- van Gelder, Commander John RAN (Rtd)
- Ship histories and stories
- RAN Ships
- HMAS Queenborough
- March 2003 edition of the Naval Historical Review (all rights reserved)
With the ship standing offshore the seaboat was lowered at 1615 and proceeded inshore as planned. The patient was literally lifted from shore into the boat and by 1645 the boat had been rehoisted and our patient sent to the sick bay for examination by the doctor. The whole operation had proceeded so smoothly that it felt almost like an anticlimax.
On confirmation by the doctor that his patient was not in immediate need of surgery, which was a considerable relief, we shaped course for Hobart. It was at this time, when only about a mile or so from the Island, that we experienced a most extraordinary sight. The weather, which had been relatively kind to us for the past hour, quite literally changed within minutes and Macquarie Island disappeared into what can only be described as a tempest. High winds, driving rain and possibly snow was all that could be seen of the Island. Had we been an hour later on arrival our chances of taking the patient off the Island would have been nearly impossible, or extremely hazardous at best.
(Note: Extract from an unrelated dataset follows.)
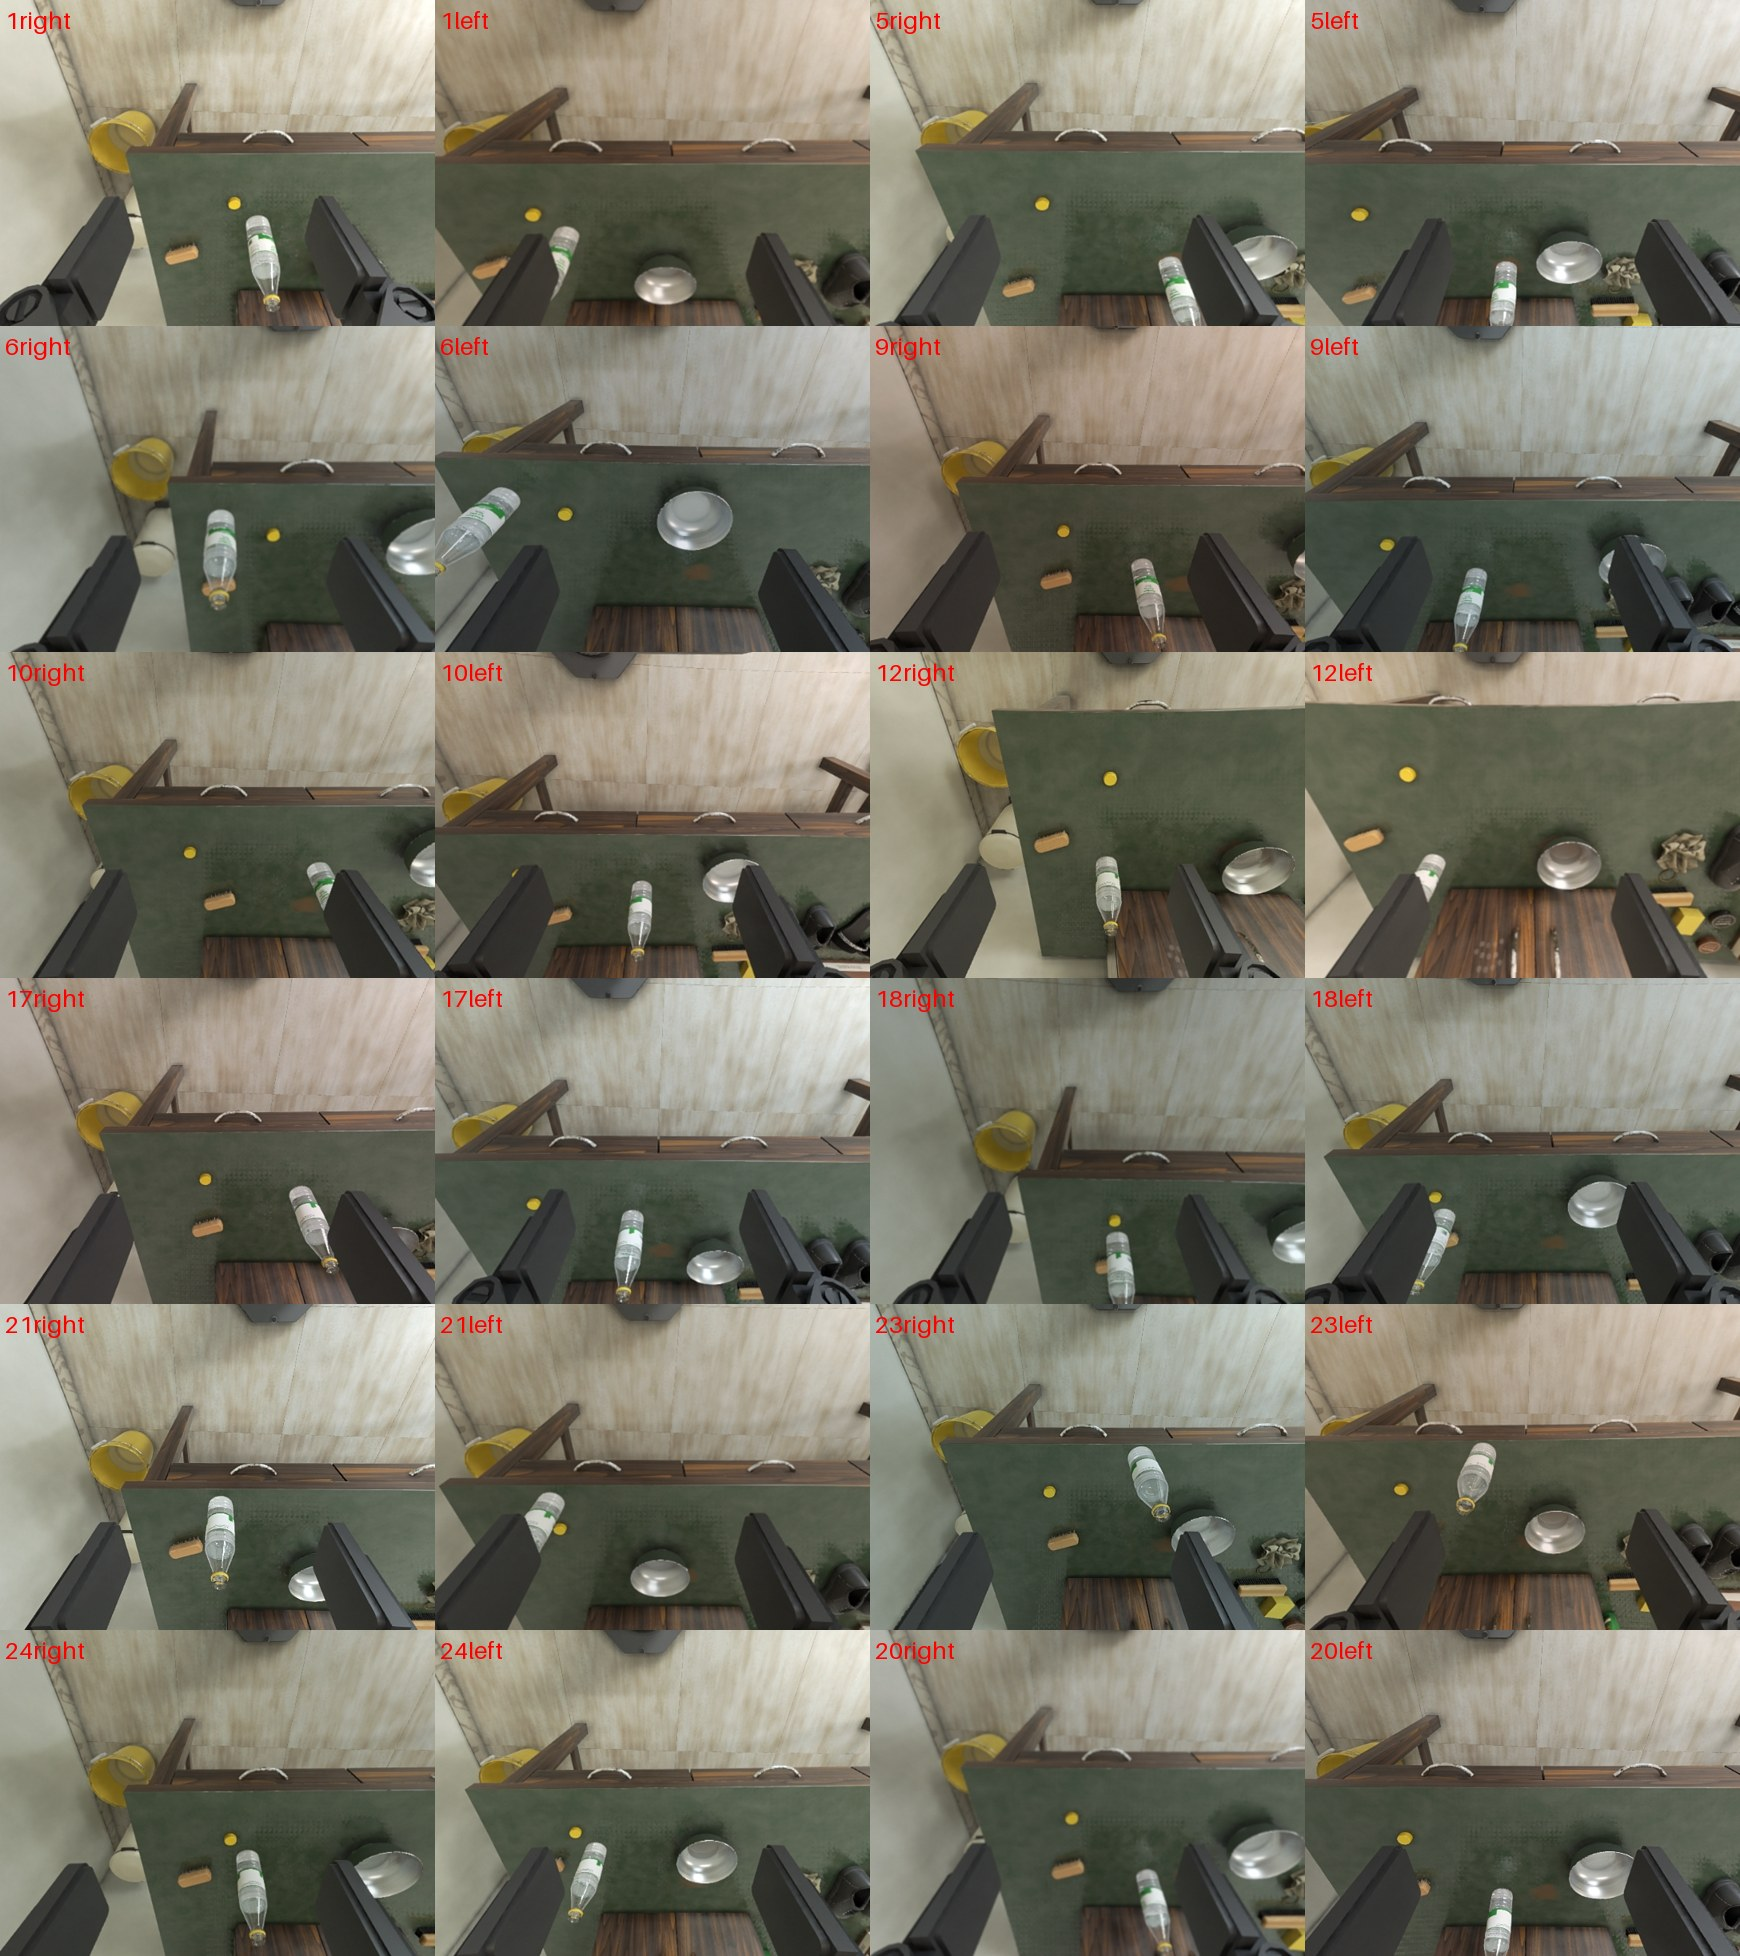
Once clear of the lee side of the Island we were back in familiar territory, winds of 50 to 60 knots and the unrelenting huge swell of the Southern Ocean. In providing some element of variation the ship was now rolling heavily to starboard, rather than to port to which we had become so accustomed. Our fortunes were again being favoured as the barometer was indicating a strong tendency to rise. There was no appreciable moderation in the swell or wind strength until about the afternoon of Monday 24th, by which time, I suspect, the ship’s motion had probably cured the kidney stone problem experienced by our ailing patient, to some extent at least!
As Monday evening approached the sight of the flashing light from Maatsuyker lighthouse on the windswept south eastern tip of Tasmania was very comforting indeed.
We berthed in Hobart at 0800 on the Tuesday with a ship covered in salt and a ship’s company physically weary, but inwardly confident that they and their ship had achieved all that had been asked of them, and done it well.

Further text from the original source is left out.